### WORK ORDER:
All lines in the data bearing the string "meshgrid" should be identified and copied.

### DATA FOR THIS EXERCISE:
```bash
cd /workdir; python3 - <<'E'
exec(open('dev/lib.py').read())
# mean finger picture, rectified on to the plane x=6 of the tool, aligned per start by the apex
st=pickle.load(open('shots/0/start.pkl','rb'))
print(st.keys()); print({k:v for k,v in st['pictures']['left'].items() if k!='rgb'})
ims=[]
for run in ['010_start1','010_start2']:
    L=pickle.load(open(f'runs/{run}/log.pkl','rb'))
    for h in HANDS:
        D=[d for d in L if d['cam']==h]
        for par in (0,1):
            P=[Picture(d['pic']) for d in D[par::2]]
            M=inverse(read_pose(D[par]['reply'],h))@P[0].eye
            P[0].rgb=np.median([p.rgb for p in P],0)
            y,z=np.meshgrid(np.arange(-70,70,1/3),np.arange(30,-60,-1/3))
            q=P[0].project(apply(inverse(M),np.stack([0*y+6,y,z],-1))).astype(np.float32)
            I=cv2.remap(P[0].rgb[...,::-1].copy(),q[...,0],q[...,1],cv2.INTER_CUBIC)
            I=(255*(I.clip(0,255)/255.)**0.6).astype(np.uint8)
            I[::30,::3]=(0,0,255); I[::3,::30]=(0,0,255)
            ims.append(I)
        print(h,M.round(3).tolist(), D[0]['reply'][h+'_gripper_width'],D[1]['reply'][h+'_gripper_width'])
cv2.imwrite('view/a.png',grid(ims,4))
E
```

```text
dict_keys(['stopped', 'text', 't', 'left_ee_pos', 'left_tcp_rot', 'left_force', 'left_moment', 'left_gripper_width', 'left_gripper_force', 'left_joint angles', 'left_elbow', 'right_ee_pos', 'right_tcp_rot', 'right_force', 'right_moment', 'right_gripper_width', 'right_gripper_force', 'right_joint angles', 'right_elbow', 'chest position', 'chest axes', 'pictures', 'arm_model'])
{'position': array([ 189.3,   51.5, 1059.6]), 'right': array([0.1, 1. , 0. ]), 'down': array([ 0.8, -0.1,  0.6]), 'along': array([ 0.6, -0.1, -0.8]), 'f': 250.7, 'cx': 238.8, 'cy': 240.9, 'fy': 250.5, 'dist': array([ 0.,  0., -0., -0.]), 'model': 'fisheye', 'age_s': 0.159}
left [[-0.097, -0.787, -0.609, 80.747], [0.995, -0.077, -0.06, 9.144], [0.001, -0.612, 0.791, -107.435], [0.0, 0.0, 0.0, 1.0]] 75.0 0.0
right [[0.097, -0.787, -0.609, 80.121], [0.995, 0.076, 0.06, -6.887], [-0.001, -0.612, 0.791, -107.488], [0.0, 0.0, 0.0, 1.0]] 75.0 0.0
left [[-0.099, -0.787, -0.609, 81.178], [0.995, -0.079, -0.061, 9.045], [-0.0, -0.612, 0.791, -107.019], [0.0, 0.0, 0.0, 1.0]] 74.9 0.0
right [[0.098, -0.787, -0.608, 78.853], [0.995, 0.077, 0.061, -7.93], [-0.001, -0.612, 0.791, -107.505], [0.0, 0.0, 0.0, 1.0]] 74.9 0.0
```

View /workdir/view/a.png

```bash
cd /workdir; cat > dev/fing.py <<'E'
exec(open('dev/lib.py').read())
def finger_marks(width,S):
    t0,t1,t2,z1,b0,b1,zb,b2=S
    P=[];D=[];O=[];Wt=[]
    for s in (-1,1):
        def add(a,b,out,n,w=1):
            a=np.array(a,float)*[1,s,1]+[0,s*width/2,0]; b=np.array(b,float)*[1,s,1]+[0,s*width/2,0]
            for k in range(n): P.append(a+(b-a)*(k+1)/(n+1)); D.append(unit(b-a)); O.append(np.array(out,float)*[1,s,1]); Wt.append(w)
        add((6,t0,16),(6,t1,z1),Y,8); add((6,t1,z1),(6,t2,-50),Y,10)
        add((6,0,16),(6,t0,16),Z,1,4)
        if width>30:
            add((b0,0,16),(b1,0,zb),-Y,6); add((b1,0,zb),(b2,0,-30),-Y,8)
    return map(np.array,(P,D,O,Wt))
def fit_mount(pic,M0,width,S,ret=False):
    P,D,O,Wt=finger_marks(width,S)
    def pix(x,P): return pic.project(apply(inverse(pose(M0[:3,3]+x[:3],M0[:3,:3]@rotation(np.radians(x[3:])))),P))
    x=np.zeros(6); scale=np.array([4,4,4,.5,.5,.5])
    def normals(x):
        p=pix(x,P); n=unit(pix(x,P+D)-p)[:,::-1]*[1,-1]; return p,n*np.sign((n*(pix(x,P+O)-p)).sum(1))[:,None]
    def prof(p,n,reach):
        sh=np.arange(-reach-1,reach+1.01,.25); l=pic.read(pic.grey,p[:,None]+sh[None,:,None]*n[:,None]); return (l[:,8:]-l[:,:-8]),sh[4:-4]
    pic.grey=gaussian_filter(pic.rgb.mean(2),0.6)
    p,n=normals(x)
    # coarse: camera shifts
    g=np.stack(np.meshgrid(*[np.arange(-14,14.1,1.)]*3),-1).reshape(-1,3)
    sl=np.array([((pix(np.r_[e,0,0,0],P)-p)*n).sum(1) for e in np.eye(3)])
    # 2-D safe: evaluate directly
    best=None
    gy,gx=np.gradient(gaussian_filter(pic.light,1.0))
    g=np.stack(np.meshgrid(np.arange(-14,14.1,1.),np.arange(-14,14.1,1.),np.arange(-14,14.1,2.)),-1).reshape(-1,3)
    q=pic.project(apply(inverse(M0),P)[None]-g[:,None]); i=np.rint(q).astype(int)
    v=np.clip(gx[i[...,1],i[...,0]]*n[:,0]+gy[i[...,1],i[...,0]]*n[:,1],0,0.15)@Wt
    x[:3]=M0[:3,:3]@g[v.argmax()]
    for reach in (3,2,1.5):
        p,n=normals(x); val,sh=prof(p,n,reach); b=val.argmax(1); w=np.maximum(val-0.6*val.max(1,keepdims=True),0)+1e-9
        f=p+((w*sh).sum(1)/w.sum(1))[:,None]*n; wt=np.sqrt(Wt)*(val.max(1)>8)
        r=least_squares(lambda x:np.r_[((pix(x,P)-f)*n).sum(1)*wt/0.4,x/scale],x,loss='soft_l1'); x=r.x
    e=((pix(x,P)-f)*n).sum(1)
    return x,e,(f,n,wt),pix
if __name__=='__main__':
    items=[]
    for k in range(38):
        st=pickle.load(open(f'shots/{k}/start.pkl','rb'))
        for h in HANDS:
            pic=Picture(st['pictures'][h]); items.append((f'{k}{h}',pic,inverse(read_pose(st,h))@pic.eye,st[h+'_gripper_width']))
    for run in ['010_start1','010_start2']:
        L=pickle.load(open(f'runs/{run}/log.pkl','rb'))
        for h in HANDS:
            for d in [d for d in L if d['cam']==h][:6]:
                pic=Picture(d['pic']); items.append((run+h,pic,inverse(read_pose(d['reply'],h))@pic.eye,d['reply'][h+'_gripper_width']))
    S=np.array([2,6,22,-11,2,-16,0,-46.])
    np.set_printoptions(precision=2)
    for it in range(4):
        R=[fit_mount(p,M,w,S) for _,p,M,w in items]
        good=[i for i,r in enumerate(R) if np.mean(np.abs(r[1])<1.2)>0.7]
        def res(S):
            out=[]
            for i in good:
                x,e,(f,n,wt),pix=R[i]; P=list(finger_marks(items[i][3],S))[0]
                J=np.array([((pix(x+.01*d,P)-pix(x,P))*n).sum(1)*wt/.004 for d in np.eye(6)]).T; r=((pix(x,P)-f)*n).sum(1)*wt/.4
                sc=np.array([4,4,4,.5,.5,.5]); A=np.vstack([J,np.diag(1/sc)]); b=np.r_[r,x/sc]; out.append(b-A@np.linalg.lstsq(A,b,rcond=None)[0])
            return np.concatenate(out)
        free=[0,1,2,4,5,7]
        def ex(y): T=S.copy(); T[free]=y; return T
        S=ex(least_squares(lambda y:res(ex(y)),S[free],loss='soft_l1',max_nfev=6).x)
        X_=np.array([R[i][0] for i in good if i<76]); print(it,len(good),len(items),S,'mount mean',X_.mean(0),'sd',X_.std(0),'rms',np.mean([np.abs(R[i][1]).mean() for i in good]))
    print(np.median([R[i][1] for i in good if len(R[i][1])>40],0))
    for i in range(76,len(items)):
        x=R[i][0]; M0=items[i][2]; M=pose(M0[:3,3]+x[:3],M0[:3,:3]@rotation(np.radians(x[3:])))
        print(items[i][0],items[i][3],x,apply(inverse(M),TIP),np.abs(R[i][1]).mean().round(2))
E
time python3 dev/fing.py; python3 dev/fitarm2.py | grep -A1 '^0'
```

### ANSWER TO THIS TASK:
            y,z=np.meshgrid(np.arange(-70,70,1/3),np.arange(30,-60,-1/3))
    g=np.stack(np.meshgrid(*[np.arange(-14,14.1,1.)]*3),-1).reshape(-1,3)
    g=np.stack(np.meshgrid(np.arange(-14,14.1,1.),np.arange(-14,14.1,1.),np.arange(-14,14.1,2.)),-1).reshape(-1,3)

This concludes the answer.